Ain El Remmaneh and Chiyah are two areas separated by one street and joined by patriotism. Ain El Remmaneh is said to be a “Christian” territory, and Chiyah is said to be a “Muslim” territory.
On Tuesday night, the peace between the two areas was disrupted by groups of people trying to chant sectarian biases and trespassing civil rights and freedoms of expression. Army forces quickly intervened to separate the sectarian groups that were creating tension and strives.
Due to the painful memory of the Lebanese Civil War, which had started one way or another in Ain El Remmaneh, many speculations ignited, hinting a new civil war. Communities all over Lebanon were left unsettled.
However, Lebanese mothers not only know how to solve conflicts between their children and find the TV remote control that has been lost since forever, but they also know how to disperse hate and replace it with overwhelming love!
The women of Chiyah and Ain Remmaneh invited over the people from both areas for a peaceful march from Sannine Roastery in Ain Remmaneh to Chiyah.
Huge number of people from both areas, and from different areas all around Lebanon, met at Sannine Roastery at 4:00pm, the very next day of the conflicts, on November 27, to start the march. Our beautiful women marched their way to Chiyah holding flowers, peaceful posters, and candles.
For this march, our women left their pots and pans at home and carried their hearts upon their sleeves. The Lebanese National Anthem was the only chant heard throughout the march.
The march was met with a heartwarming welcome from the people of Chiyah; women tossed rice and flower petals over the marching people from their balconies as a way of greeting. The fear of one another was broken once again by the will of Lebanese people and their stubbornness to keep the peace.
The march was so touching that army officers were seen smiling at the women with pride, with many of us crying tears of joy. People were finally coming to terms with the hate and grudge that were ignited during the 1975 civil war, choosing to bury the hatch and open a new page.
One of the mothers said in a live interview: “I want to say to Lebanon and to all the Lebanese people; no leader is worth the bloodshed of our children. We have lived through the civil war; we know what civil war means and we know blood and murder and we know that those who die in the process are easily forgotten.”
She continues her cry saying, “Criminals pray in their own hypocritical way for the dead and then become members of Parliament and ministers. I say to all my people here, don’t let your children go to war.”
“We have demands; we demand electricity and we demand water and we demand basic life needs. If leaders do love you, they would not have let you beg for a chance to live.”
Touching words and emotional scenes were heard and witnessed as the Lebanese mothers of both these districts came together in an outstanding role model to the nation to impede the viral disease of sectarian-provoking to even see the light.

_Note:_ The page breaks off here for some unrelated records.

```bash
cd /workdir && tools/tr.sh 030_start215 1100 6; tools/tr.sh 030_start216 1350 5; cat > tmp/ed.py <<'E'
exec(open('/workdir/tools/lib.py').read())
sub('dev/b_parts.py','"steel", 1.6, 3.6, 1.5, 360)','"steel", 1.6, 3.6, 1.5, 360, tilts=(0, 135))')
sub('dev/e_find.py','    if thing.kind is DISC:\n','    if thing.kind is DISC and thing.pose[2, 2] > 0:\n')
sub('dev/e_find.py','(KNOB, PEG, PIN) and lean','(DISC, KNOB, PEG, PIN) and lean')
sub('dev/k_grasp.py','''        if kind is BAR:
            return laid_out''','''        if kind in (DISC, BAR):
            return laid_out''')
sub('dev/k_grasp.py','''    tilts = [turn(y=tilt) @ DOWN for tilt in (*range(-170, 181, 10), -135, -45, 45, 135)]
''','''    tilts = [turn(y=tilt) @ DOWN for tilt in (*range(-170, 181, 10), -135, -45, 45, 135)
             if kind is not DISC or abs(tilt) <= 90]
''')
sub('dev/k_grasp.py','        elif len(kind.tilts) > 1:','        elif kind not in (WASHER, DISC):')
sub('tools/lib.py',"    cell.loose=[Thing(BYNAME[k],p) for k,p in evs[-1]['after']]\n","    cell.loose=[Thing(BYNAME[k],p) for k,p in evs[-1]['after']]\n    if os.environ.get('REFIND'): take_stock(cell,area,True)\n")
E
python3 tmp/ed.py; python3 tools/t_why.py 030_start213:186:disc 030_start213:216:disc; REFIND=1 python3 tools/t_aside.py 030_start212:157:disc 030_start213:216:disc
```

These are the mothers who lived the civil war and its horrors and consequences. They refuse it to their children and the nation.
A mother was seen hugging another from the neighboring district while crying. She had a sign that says, “Our children are not your children, our children are the children of life;” a quote inspired by him who became known as the Son of Lebanon: Gebran Khalil Gebran.
This is the Lebanon many sacrificed their lives for. This is peace, this is love, this is Lebanon. These mothers, and the likes who marched today in Lebanon for the same purpose, just told us with their action that Lebanon is going to make it.
And we salute them for that, for the hope and empowerment they just gave the nation, and for being who they are of great mothers to Lebanon.